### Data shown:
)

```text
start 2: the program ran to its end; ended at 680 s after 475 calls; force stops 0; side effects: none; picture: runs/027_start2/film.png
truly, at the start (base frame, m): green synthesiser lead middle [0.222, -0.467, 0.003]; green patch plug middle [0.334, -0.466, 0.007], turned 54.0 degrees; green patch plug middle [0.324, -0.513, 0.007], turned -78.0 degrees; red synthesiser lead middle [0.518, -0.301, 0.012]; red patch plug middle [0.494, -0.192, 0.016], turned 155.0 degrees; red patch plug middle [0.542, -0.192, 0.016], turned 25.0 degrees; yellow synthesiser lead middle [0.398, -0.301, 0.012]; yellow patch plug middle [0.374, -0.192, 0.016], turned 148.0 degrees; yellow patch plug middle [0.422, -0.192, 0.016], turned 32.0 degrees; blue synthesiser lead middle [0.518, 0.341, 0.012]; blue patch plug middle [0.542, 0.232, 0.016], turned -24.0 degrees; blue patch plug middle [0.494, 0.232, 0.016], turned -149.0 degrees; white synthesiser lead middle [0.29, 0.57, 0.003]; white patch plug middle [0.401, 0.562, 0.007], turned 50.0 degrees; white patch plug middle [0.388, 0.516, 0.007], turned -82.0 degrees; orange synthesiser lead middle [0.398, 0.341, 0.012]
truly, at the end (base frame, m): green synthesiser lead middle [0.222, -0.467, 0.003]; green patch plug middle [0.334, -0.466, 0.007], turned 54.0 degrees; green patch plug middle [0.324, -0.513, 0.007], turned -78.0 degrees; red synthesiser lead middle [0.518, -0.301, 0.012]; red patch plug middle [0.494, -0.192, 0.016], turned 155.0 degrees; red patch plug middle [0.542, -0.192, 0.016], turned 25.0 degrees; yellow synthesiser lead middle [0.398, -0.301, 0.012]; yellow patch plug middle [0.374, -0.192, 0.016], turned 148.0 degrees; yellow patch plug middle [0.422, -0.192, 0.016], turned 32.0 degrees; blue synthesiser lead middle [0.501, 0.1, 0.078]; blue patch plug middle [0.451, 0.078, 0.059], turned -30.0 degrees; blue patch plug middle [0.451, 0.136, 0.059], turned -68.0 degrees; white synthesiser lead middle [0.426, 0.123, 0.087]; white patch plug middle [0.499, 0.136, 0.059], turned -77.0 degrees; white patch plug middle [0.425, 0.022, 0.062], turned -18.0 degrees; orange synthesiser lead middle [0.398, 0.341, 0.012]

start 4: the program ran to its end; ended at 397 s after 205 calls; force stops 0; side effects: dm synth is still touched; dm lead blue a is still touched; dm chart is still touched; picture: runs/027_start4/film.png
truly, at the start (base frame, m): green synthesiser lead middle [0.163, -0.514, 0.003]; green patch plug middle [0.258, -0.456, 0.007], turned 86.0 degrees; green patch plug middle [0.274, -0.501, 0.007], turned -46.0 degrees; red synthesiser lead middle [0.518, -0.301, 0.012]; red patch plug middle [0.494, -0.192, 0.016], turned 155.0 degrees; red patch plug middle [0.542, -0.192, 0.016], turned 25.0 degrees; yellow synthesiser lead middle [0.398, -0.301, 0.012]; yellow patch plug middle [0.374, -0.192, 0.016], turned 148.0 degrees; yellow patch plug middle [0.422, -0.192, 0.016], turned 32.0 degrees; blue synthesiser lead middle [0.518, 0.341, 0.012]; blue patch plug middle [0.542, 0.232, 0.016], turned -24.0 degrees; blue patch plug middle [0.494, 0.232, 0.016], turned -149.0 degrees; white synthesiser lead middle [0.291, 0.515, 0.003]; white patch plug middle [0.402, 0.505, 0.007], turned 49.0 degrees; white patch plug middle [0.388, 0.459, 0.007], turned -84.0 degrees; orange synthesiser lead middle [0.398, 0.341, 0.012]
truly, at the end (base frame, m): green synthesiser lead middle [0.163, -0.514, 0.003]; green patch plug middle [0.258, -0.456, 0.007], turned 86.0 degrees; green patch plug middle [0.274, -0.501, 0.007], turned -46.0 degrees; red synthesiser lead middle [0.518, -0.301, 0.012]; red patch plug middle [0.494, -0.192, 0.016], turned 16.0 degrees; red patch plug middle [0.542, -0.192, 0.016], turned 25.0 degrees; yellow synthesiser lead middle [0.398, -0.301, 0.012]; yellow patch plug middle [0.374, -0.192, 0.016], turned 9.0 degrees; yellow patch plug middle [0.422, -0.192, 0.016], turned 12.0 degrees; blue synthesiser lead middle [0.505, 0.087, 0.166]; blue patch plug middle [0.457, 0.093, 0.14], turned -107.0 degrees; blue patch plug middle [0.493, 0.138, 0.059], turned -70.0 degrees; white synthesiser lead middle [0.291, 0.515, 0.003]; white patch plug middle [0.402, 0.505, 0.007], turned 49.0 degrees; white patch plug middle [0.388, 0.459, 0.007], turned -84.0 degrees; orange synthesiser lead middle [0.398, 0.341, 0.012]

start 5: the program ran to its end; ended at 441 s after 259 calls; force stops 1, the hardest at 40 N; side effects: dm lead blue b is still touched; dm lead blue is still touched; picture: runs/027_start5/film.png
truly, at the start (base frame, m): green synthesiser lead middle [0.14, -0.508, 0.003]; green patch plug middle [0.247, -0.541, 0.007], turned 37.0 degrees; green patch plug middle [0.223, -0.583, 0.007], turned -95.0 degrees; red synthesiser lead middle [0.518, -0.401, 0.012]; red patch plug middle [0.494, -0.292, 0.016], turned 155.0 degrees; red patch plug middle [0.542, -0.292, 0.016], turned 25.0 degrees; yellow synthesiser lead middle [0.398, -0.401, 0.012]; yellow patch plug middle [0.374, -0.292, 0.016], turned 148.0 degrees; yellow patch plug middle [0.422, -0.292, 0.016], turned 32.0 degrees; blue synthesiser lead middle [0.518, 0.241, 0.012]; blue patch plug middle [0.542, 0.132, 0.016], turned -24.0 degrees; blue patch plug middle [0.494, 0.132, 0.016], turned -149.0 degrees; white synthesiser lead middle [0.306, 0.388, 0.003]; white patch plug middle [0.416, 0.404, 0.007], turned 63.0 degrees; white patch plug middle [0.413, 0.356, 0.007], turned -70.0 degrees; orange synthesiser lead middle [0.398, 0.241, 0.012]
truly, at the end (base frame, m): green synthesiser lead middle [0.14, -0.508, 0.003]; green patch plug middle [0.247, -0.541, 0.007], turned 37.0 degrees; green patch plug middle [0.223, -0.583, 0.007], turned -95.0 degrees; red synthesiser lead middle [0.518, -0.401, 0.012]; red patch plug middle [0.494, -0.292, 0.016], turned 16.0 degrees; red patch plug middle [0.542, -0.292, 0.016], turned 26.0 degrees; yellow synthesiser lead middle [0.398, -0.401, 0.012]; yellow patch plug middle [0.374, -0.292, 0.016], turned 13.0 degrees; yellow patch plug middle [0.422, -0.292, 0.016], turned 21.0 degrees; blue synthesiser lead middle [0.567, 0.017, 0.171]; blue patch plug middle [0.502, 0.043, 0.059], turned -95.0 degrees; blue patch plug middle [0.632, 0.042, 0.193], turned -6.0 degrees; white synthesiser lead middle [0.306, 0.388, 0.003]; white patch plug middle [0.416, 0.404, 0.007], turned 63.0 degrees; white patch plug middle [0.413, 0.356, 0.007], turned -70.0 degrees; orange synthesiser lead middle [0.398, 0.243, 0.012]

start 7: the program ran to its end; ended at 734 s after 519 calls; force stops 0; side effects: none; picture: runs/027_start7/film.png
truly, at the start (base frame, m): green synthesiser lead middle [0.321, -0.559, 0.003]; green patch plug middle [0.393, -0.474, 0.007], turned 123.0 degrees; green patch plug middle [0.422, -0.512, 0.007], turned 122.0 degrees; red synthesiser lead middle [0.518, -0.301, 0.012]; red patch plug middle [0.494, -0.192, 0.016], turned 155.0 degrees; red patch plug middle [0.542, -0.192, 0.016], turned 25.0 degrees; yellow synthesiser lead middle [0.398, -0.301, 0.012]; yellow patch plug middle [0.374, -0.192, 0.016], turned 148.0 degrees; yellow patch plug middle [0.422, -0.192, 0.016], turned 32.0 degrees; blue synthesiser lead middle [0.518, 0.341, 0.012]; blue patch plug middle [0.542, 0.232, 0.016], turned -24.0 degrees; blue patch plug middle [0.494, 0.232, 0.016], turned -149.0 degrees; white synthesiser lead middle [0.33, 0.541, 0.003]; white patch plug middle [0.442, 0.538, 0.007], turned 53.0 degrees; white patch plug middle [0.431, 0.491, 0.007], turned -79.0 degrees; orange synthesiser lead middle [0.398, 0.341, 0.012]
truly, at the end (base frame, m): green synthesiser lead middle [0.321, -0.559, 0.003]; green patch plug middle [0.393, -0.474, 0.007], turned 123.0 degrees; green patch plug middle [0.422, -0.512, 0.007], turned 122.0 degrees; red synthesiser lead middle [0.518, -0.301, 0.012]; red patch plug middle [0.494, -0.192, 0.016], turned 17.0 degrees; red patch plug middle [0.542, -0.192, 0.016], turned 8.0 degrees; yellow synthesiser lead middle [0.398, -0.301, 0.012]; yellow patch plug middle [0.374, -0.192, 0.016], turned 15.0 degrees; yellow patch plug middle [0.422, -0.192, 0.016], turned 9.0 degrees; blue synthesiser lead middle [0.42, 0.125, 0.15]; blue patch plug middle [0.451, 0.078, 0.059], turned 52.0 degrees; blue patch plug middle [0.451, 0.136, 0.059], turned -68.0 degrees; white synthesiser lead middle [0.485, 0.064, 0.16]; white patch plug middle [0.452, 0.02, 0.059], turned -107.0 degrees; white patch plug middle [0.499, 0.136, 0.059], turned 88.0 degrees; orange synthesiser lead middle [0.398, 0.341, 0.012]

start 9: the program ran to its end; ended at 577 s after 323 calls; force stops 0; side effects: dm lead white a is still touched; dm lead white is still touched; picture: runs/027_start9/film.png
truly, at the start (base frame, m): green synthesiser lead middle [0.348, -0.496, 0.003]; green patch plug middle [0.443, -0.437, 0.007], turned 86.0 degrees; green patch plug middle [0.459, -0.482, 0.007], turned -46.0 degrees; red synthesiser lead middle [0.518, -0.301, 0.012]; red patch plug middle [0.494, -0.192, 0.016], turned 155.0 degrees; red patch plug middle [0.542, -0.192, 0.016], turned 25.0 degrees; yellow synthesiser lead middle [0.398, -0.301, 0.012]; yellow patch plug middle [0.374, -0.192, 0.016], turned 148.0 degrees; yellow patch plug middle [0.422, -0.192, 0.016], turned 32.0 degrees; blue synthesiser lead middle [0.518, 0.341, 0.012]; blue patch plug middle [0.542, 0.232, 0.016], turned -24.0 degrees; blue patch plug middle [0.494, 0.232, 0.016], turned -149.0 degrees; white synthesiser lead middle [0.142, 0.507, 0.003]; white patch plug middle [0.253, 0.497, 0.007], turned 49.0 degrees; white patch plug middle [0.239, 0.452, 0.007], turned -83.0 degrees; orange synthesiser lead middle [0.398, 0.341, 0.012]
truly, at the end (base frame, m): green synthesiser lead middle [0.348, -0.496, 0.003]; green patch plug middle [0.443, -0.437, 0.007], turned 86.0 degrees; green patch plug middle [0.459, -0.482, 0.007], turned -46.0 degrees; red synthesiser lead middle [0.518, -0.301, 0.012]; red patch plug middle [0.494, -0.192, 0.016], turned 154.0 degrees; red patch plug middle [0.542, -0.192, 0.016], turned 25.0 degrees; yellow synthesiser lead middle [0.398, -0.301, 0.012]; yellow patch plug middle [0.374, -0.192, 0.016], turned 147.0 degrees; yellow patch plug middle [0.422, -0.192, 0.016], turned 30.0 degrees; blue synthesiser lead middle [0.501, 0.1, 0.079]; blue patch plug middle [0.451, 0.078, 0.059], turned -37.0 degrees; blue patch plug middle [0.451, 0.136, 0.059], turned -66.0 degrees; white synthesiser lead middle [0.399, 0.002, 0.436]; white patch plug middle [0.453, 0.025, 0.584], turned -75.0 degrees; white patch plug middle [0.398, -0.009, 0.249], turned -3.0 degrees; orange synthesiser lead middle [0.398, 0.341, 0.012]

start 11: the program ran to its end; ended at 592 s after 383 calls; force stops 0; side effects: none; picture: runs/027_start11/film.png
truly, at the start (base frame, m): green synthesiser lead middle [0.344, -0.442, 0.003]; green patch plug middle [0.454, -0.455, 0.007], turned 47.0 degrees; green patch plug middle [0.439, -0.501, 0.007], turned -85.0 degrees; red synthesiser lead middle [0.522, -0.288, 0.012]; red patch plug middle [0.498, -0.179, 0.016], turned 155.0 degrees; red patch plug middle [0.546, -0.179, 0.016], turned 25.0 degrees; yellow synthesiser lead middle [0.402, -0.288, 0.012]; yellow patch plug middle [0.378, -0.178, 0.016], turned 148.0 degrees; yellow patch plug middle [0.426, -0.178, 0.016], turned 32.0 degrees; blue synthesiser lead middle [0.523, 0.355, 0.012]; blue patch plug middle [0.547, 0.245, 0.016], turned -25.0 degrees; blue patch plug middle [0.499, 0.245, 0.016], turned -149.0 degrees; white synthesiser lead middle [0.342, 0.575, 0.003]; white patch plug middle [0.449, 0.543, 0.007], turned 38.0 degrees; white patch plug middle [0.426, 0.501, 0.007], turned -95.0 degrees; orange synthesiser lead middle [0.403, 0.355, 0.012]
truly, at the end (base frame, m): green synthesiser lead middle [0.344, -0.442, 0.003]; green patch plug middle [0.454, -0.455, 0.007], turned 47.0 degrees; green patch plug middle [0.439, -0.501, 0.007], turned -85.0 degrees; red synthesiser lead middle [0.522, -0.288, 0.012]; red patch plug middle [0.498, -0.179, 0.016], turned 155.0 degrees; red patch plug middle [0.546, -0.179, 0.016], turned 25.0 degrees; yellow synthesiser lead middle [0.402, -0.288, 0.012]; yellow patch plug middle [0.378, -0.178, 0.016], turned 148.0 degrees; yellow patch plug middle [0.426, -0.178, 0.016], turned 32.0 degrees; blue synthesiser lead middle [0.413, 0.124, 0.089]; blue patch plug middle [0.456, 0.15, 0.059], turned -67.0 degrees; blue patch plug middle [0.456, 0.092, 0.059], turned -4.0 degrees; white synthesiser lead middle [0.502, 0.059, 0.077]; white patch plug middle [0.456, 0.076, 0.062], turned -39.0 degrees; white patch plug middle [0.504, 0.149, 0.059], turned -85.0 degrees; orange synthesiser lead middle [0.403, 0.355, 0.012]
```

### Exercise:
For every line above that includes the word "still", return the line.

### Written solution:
start 4: the program ran to its end; ended at 397 s after 205 calls; force stops 0; side effects: dm synth is still touched; dm lead blue a is still touched; dm chart is still touched; picture: runs/027_start4/film.png
start 5: the program ran to its end; ended at 441 s after 259 calls; force stops 1, the hardest at 40 N; side effects: dm lead blue b is still touched; dm lead blue is still touched; picture: runs/027_start5/film.png
start 9: the program ran to its end; ended at 577 s after 323 calls; force stops 0; side effects: dm lead white a is still touched; dm lead white is still touched; picture: runs/027_start9/film.png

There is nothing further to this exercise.